チェーンソーやのみで仏像のパーツを作り…
知人から譲り受けた地元産の木から、チェーンソーやのみで仏像のパーツを作り、組み合わせた。西沢さんの一番のこだわりは表情。大きいサイズになると顔のバランスを取るのが難しく、作業を止めて一歩下がり、確認しながら慎重に彫った。
「すごいね」と周囲の人たち
仏像背面には、太陽が昇降する様子と北アルプスの山々を描いた。「周りの人の『すごいね』という声が、彫り進める原動力だった」と振り返る。
仏像作りは独学 今回が「集大成」
西沢さんは若い頃から登山や風景画を描くことが趣味だった。知人が仏像を作っている姿を見て、自分もやってみようと独学で仏像作りを始めた。

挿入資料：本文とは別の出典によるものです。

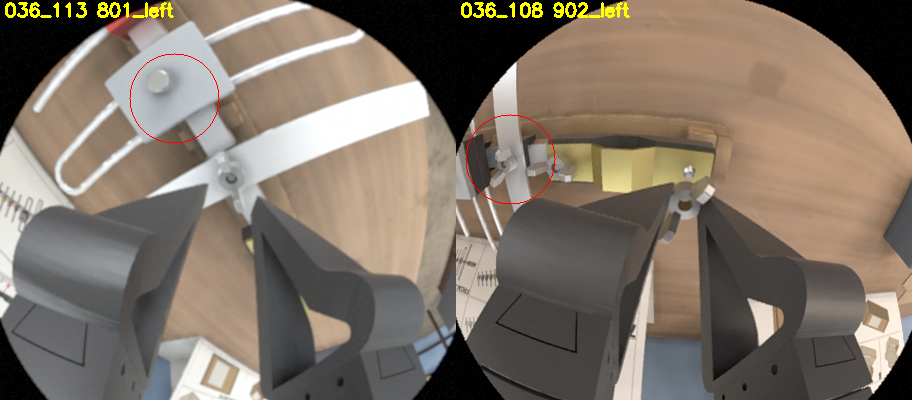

これまで作ってきた仏像は大小合わせて約100点。今回の薬師如来像が「集大成」だ。
山あいの県道沿いを走ると見えてくる 観光客の姿も
自宅は県道信濃信州新線沿いの山あいにある。開眼式には西沢さんの知人らと臥雲院(長野市中条)の住職を招き、法要を営んだ。友人の峯村欣弘(よしひろ)さん(79)=長野市篠ノ井=は「出来上がるのを楽しみにしていた」と仏像を見上げた。県道から仏像を見つけ、写真を撮る観光客の姿もある。西沢さんは「地域の支援のおかげで完成させることができた。ぜひ気軽に見に来て声をかけてほしい」と呼びかけている。